I've pushed a file-based approach to parallel-debug-file
. Would love folks to take a look and send feedback. @williammartin might need your help vendoring a couple of dependencies that needed to get pulled in if we choose to go down this road.
With this approach
ginkgo -p -debug
will emit output from each node to files named ginkgo-node-N.log
in the test's directory.
@onsi, after what must seem like a geological age, here are some very quick thoughts on the parallel-debug-file
branch:
- If you run ginko recursively, then you get a lot of files which are a bit tricky to clean up. You could add them to
.gitignore
obviously. I just wonder whether a better user experience would be to put them somewhere else. But that could be fixed in a later iteration. - It would be nice if the lines had ISO 8601 timestamps at the start, a bit like a traditional UNIX syslog. That's particularly useful when looking at potential hangs as you have some idea about when the last line was written.
- I wouldn't worry too much about vendoring just yet. The branch works in Travis. Vendoring in Go is very much in flux, and there are different solutions for different versions of Go.
thanks for taking a look @blgm
I'd love to find an interface that works well. I think the file approach has merit and agree that ending up with lots of files all over the place isn't great. Any thoughts on an alternative design?
As for timestamps. Unfortunately given the syscall hackery involved in rerouting stdout I don't think I can inject timestamps.
Perhaps creating them all in the same directory with a name scheme like ginkgo-node-U-N.log
where U
is some kind of ID? But it would make it harder to correlate files to the code that they relate to.
I'd be in favour of merging this as is, with a caveat that it's an experimental feature subject to change. Most users would not add the --debug
flag so would not see any difference. But users who observe occasional Ginkgo hangs would have a tool to help them out. We could then get feedback from these users, and base any future changes on that feedback.
Just out of curiosity, what were the reasons to not follow the suggestion from @vito in https://github.com/onsi/ginkgo/issues/323 ?

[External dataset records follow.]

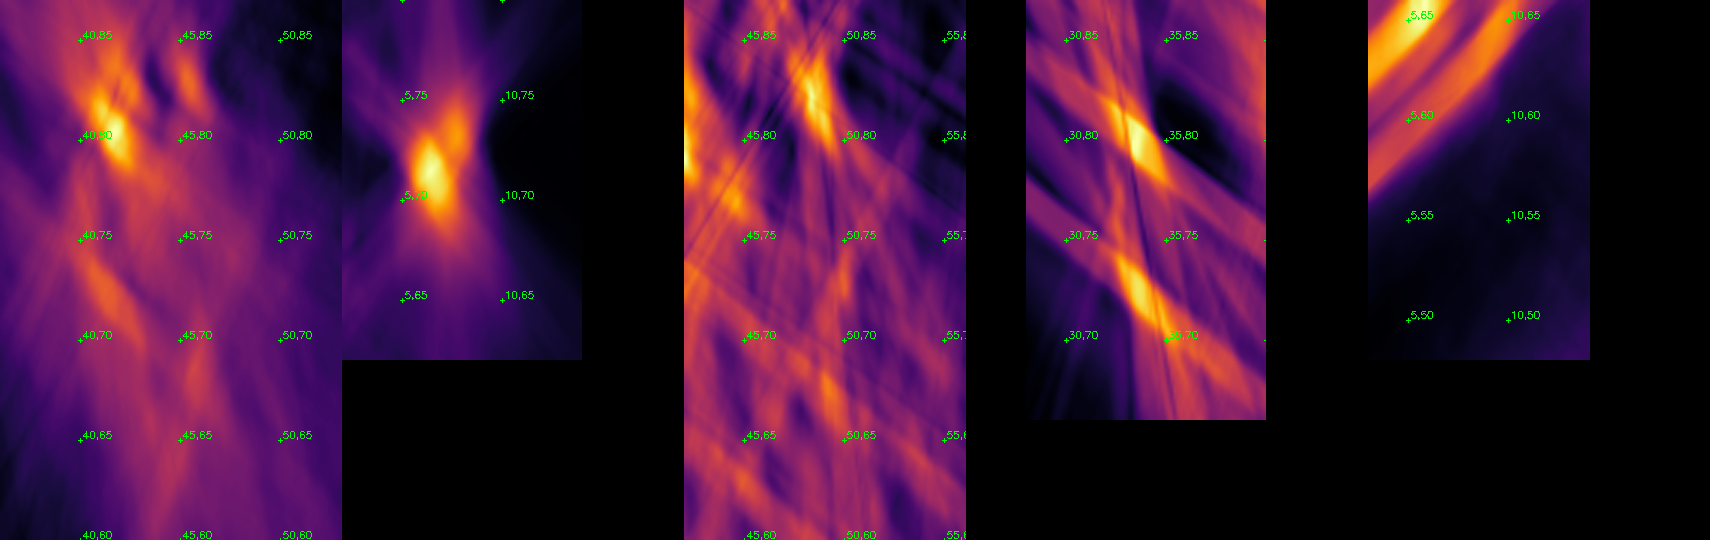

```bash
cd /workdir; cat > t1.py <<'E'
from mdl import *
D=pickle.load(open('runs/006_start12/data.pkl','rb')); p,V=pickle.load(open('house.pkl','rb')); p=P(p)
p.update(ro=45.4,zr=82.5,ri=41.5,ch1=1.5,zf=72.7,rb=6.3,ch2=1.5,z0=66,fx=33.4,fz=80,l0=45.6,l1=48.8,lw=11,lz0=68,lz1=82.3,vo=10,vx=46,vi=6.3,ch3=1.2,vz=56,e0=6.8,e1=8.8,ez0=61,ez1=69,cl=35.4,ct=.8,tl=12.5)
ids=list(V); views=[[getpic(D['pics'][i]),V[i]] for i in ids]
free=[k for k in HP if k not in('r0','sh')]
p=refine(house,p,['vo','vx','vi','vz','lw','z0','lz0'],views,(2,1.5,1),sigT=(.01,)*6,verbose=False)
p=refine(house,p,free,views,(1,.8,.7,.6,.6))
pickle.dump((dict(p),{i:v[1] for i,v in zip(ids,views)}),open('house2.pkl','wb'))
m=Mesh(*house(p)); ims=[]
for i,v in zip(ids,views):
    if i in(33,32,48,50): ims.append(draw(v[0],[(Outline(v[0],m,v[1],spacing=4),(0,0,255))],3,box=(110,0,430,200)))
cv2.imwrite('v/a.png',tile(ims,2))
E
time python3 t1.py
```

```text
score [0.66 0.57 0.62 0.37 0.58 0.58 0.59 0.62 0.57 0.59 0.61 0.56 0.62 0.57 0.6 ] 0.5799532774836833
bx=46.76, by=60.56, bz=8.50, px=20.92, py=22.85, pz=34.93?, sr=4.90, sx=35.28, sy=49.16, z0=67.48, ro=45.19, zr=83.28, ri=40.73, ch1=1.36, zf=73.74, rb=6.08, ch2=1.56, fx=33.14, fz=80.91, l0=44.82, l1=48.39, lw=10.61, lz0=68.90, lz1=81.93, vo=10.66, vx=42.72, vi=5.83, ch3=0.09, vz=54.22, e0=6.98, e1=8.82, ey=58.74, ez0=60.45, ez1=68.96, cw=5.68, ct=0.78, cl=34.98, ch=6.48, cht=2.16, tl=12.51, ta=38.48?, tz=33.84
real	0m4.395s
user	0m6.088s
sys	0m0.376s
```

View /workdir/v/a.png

I am not super familiar with the way Ginkgo handles parallelism, but each node could trap SIGQUIT and output the stack dump to a known file. Maybe we could also create a new process group with the coordinating node and the nodes running the test, so that a user could kill them all with one command and get the stack dumps.
The advantage of this approach is that there's no need to start Ginkgo with special flags. A disadvantage is that maybe the stack dump is harder to read than logs from the nodes.
Oh I have missed the second comment on this thread.
I was imagining you might want to get visibility into the test without it hanging, but could explore some of these options.
^_ fair enough, but it assumes users are starting ginkgo with the --debug
flag. Which is a bit strange... unless they are having issues :)
Good point @nodo
We should update the docs here: https://onsi.github.io/ginkgo/#ginkgo-and-continuous-integration
To recommend that folks add the debug flag in CI environments
I've merged the file solution via #499. I'll leave this open to remind us to update the docs.
I'll leave this open to remind us to update the docs.